What people are saying is that the causes are equally righteous, and opposition to them, while unequally violent, are equally foolish. Moreover, the causes are equally righteous because they have almost identical rationales, and opposition to them is equally foolish because opposition to them has almost identical rationales.
But you’re right that it’s safer to sue about cakes. It’s just that nobody ever said otherwise, nor is that the important part of the analogy.
Yeah, except the problem is one doesn’t even have to order a cake.Just a couple headlines from the last 12 months.
Gay Man Left Paralyzed After Alleged Hate Crime
Could Brutal Labor Day Attack Be The Latest In An Anti-Gay Crime Spate In Ohio?
Gay Activist’s Home, Flag Vandalized In New Orleans
Four Men Arrested After Another New York Anti-Gay Hate Crime
Alleged Victim In NYC Gay Hate Crime Speaks Out
NYC Activist Attacked In Alleged Anti-Gay Hate Crime
Gay Couple Attacked By Basketball Fans In Alleged Hate Crime
Gay British Teen Dies After Being Set On Fire At Birthday Party
Texas Woman Has Jaw Wired Shut After Alleged Anti-Gay Hate Crime
Was This Gay Oregon Man A Victim Of A Brutal Hate Crime?
Gay Michigan Man Believes He Was Hate Crime Victim
Suspects Sought In Gay Hate Crime At UCLA
Anti-Gay Road Rage: 71-Year-Old Charged With Beating Woman WIth Steering Wheel Lock
Two Chicago Gay Men, Female Friend Allegedly Attacked In Hate Crime
Maryland Man Believes Christmas Attack Was An Anti-Gay Hate Crime
But yeah, I guess if you ignore EVERYTHING ELSE GOING ON IN THE WORLD and just focus on the cake thing.
Then, as I mentioned in my first post, your lack of clarity in the OP and your silence on that aspect of the discussion for another 52 posts has clearly left an impression that your complaint was in regard to the group seeking their rights and not the particular situations that were reported.
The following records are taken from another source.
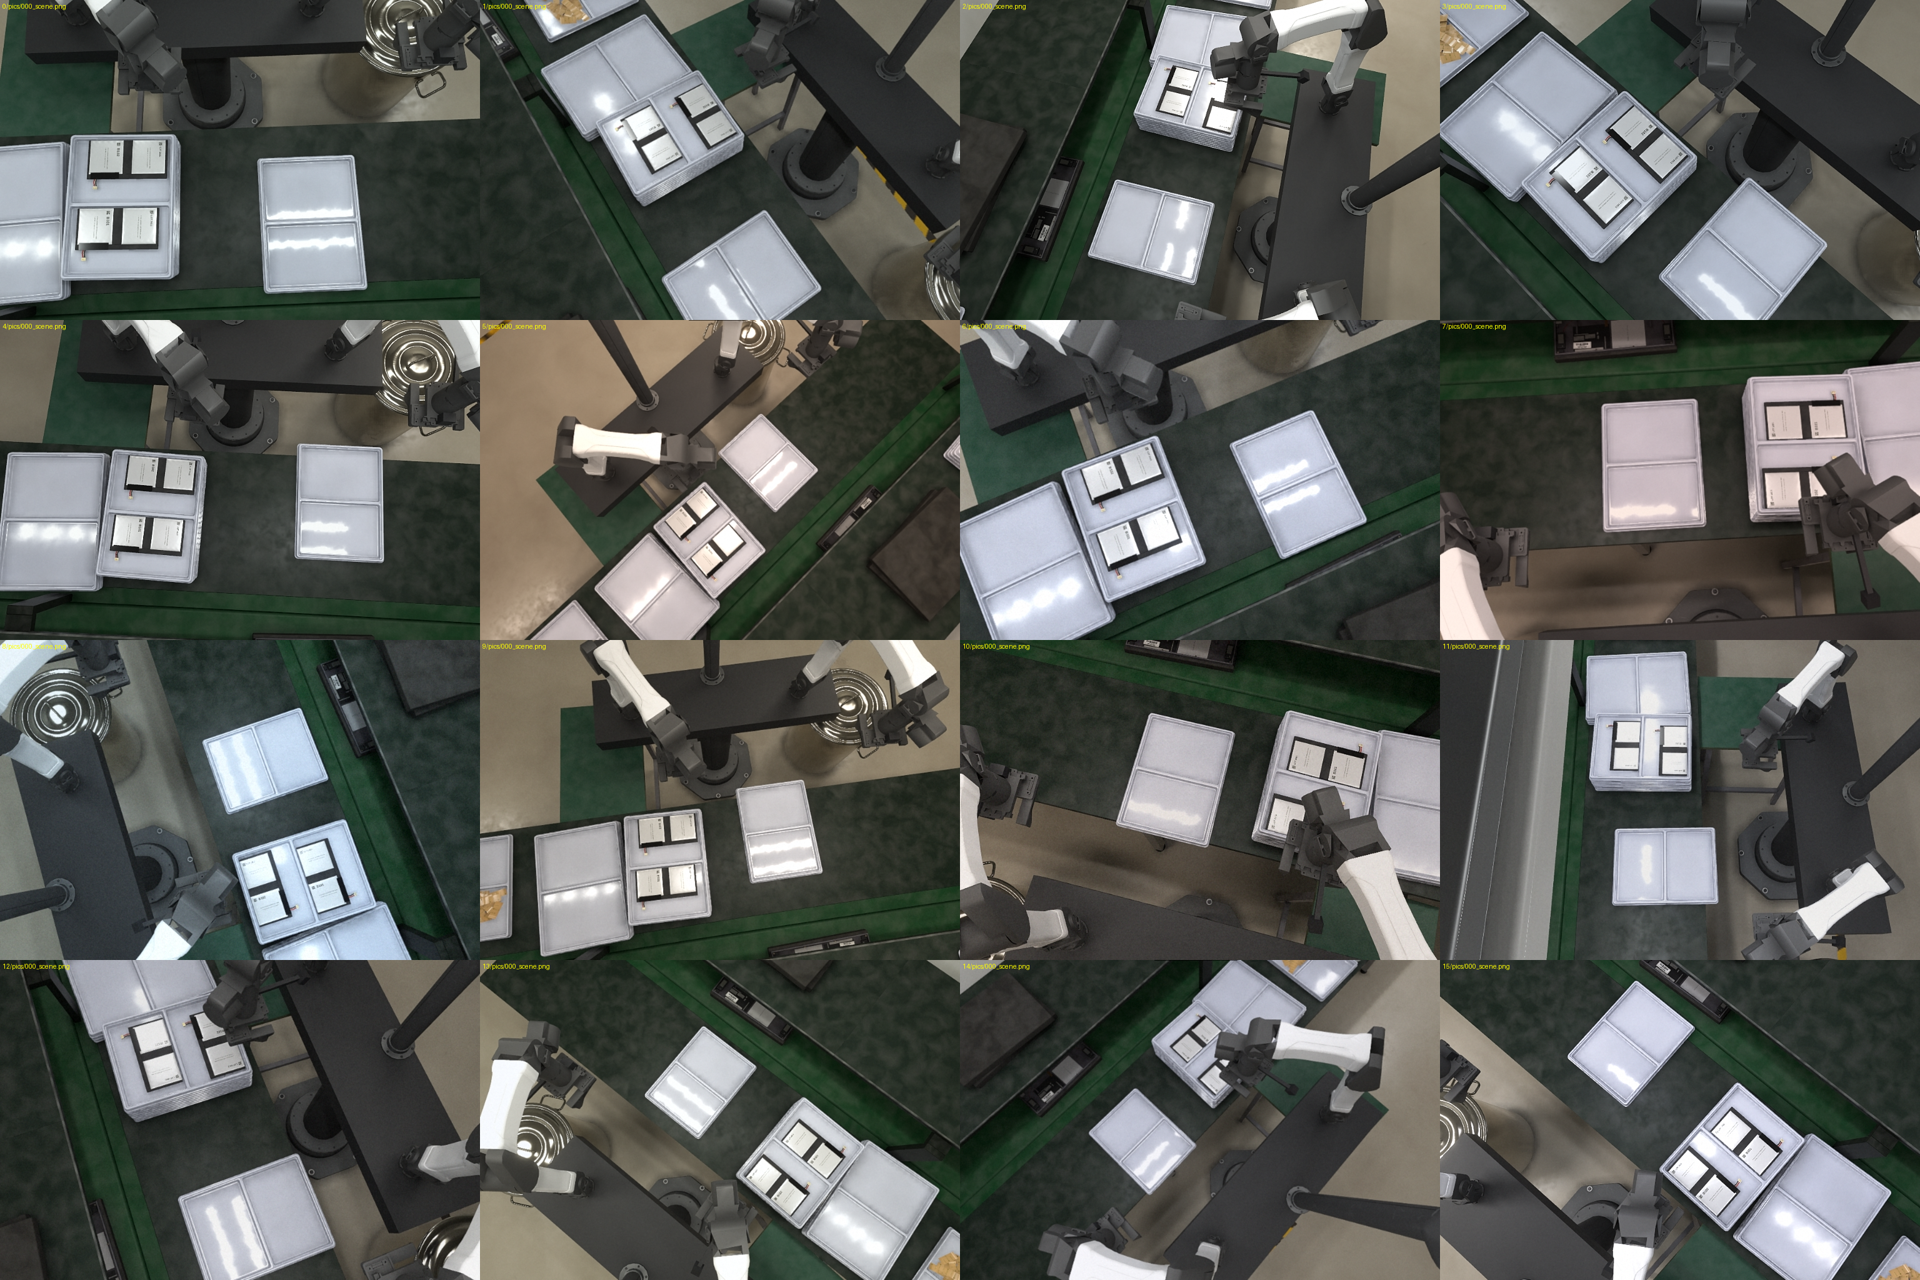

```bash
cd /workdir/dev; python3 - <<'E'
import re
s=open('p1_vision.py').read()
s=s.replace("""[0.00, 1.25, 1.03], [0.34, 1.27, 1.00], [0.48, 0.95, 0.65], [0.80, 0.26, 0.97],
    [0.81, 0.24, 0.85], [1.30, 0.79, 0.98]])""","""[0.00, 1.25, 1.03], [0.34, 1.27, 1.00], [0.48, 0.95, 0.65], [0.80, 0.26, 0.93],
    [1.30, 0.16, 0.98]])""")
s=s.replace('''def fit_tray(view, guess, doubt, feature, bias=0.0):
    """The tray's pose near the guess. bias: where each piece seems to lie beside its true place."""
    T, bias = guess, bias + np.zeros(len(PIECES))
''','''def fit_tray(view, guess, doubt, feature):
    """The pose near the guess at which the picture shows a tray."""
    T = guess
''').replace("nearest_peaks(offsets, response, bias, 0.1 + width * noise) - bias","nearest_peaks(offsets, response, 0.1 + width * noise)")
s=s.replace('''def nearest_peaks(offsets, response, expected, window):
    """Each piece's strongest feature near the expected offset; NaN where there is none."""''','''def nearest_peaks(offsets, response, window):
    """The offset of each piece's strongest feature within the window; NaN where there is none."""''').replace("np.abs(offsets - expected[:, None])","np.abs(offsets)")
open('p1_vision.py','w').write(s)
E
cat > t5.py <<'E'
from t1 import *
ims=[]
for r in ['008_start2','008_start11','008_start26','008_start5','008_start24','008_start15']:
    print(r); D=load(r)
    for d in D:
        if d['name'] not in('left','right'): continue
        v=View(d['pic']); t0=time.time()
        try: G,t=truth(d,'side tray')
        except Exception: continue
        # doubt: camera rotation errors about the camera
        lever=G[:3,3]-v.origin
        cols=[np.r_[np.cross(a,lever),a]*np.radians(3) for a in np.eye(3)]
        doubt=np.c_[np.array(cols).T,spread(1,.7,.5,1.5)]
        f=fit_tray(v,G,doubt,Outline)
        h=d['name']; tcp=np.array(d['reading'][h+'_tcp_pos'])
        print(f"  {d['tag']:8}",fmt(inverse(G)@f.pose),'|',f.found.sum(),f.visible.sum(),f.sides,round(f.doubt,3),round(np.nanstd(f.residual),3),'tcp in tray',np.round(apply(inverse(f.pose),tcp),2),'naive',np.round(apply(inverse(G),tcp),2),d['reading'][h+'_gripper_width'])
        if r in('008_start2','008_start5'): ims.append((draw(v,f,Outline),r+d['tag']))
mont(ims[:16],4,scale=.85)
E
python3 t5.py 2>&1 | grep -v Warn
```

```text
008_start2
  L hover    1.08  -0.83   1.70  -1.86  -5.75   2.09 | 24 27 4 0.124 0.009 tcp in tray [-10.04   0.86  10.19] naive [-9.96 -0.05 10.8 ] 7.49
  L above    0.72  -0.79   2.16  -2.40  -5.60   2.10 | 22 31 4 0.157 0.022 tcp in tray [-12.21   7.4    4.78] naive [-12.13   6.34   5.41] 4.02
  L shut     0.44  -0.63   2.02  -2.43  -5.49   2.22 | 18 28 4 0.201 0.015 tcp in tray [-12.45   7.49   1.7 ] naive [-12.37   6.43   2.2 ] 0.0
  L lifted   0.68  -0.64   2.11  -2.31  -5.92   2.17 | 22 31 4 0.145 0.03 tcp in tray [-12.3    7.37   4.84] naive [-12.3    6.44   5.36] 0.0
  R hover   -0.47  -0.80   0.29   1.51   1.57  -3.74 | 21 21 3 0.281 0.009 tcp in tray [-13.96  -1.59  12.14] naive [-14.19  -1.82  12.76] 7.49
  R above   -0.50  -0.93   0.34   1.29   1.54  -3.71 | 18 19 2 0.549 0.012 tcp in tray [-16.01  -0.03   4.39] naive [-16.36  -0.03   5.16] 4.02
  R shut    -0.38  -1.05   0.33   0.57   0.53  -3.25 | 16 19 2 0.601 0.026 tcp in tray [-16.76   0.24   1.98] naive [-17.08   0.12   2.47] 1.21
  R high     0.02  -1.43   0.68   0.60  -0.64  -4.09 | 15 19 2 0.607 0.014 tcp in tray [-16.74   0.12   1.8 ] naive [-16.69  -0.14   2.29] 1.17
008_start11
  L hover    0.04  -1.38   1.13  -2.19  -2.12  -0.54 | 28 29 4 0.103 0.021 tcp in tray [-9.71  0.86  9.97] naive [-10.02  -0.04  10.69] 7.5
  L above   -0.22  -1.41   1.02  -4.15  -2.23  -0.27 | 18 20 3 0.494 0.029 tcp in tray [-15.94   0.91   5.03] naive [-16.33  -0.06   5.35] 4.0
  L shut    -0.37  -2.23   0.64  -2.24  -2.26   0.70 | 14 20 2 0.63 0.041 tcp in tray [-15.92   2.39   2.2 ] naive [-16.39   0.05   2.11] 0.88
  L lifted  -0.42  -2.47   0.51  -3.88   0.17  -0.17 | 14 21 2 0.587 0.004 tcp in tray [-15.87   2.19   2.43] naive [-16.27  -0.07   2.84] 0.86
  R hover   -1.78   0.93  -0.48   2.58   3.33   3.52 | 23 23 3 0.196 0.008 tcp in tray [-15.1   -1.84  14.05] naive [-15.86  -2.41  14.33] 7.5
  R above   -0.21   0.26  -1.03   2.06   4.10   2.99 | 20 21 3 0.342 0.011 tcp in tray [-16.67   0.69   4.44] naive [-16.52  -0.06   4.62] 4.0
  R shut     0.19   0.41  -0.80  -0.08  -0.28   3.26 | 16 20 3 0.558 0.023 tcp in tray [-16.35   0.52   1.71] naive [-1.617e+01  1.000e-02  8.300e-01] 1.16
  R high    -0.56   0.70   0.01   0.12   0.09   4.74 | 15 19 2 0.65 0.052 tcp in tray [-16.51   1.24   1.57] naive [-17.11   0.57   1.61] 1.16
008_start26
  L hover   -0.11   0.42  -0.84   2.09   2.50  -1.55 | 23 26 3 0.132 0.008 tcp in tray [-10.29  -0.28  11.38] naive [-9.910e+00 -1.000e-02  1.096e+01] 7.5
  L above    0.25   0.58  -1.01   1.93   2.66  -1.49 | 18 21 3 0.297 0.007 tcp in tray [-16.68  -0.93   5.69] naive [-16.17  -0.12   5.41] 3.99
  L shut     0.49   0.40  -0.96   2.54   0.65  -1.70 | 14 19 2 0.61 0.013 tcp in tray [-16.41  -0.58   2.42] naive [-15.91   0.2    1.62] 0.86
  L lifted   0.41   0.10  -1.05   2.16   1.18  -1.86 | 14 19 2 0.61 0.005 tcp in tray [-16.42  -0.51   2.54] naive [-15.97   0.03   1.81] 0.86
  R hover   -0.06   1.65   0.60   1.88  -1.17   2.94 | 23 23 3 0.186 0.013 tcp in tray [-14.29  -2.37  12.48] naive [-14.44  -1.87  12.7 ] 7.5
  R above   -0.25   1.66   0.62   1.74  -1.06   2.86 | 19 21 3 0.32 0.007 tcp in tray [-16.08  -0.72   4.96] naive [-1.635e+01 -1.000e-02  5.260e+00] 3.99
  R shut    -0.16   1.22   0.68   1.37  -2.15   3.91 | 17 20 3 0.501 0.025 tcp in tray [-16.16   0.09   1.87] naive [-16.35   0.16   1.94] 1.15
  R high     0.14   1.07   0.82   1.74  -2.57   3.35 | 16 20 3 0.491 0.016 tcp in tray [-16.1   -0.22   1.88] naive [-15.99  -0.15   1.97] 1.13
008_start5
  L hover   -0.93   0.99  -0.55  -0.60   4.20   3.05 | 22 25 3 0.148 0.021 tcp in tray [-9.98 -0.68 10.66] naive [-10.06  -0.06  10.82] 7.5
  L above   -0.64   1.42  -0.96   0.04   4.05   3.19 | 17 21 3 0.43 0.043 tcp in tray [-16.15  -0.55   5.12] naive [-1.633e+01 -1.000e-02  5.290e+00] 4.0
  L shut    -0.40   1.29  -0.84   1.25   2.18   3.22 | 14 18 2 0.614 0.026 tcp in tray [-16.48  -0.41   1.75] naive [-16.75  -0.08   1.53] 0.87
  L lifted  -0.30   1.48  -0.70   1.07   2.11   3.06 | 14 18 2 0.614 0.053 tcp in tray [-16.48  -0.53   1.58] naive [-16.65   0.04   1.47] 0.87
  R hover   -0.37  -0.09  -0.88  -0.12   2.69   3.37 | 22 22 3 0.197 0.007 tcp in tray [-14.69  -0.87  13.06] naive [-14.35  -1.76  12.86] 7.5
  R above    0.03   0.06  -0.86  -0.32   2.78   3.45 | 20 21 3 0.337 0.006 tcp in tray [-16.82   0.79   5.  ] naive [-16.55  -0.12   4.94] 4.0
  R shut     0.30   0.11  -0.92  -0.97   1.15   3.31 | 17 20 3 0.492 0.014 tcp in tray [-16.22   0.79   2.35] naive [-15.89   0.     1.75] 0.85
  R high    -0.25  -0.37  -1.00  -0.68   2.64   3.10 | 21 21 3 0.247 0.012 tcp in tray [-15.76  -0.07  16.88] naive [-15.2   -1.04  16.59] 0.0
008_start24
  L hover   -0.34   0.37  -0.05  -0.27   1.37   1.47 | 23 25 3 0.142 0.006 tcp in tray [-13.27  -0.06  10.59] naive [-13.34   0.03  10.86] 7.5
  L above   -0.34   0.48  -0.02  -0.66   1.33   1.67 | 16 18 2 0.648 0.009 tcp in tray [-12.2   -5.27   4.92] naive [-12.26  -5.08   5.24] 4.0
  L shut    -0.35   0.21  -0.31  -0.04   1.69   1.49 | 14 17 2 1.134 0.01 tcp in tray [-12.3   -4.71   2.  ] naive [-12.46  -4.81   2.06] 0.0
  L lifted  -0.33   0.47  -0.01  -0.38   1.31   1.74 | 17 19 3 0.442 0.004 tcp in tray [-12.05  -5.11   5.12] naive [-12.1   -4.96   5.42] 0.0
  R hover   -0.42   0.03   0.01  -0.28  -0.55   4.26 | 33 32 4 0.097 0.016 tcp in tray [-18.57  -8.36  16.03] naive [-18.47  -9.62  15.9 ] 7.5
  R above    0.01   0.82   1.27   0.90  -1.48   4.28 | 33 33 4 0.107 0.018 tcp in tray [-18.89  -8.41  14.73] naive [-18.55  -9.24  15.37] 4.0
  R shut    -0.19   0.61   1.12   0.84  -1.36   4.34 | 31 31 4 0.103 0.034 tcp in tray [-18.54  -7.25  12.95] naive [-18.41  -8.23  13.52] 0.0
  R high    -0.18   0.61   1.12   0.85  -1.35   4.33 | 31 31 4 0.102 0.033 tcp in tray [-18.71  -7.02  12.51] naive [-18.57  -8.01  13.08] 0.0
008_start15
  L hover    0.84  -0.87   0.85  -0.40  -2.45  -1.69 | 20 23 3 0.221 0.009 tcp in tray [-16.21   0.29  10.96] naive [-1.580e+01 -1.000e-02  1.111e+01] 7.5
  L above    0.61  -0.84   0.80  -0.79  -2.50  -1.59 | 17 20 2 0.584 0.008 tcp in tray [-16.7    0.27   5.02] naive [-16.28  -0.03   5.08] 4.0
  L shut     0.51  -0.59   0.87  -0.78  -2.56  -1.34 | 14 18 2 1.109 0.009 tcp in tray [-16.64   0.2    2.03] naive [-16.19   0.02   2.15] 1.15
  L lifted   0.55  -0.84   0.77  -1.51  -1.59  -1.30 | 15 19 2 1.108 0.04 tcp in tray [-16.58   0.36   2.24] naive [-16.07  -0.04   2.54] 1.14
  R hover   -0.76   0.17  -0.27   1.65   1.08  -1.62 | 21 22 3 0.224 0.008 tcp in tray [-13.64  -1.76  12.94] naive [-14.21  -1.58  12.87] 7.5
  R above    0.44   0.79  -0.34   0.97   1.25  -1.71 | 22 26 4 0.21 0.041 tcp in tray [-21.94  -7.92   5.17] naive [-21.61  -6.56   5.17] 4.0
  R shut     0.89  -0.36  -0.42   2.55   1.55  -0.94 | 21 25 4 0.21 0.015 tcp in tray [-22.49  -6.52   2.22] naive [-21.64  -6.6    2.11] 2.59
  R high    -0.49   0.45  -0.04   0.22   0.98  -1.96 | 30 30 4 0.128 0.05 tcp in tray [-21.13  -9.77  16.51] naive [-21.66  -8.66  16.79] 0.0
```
I would tend to agree that there is not a direct level of equivalence between state enforced Jim Crow laws and a single baker refusing to perform a specific service. However, as I noted in my first post, you are the one who did not make it clear that that was your issue. The baker may not be a clean comparison to National City Lines bus company, Montgomery, AL, and Jim Crow South, but if you had simply wanted to point out that the baker incident did not rise to the same level of importance, you had 51 posts in which you could have pointed to a case of the abuse of homosexual civil rights that you thought did compare, making it clear that your complaint was with the specific incident rather than the overall cause.
If you do not like the inferences that readers draw, then do a better job of making your point clear or clarifying it when it is obvious that it was not originally clear.
Veiled?
Things were worse, in that respect. How does that make the current debate not one over civil rights? If I simply tell a black man, “Go away, I won’t rent to you,” is that not a civil rights violation? I have to shoot him in the kneecaps for it to count?
Denial of equal access to civil institutions on the basis of externalities is a “civil rights” issue. You’re adding terms to the definition that are not intrinsic.
(“We cut him open with a chainsaw, so no one could accuse us of ‘lynching.’”)
I see it more like this. 60 years ago, if a black man went into the White section of a bus terminal in Mississippi, he could be arrested for doing so–many were. In other words, the power of government and its legal punishments fell on the black man in that situation. In the current situation of a gay couple suing the baker, the power of government and its legal punishment also falls, but it falls on the baker, not on the gay couple.
So, do you have problems with the law falling on the same baker for a refusal to bake a cake for the same black man?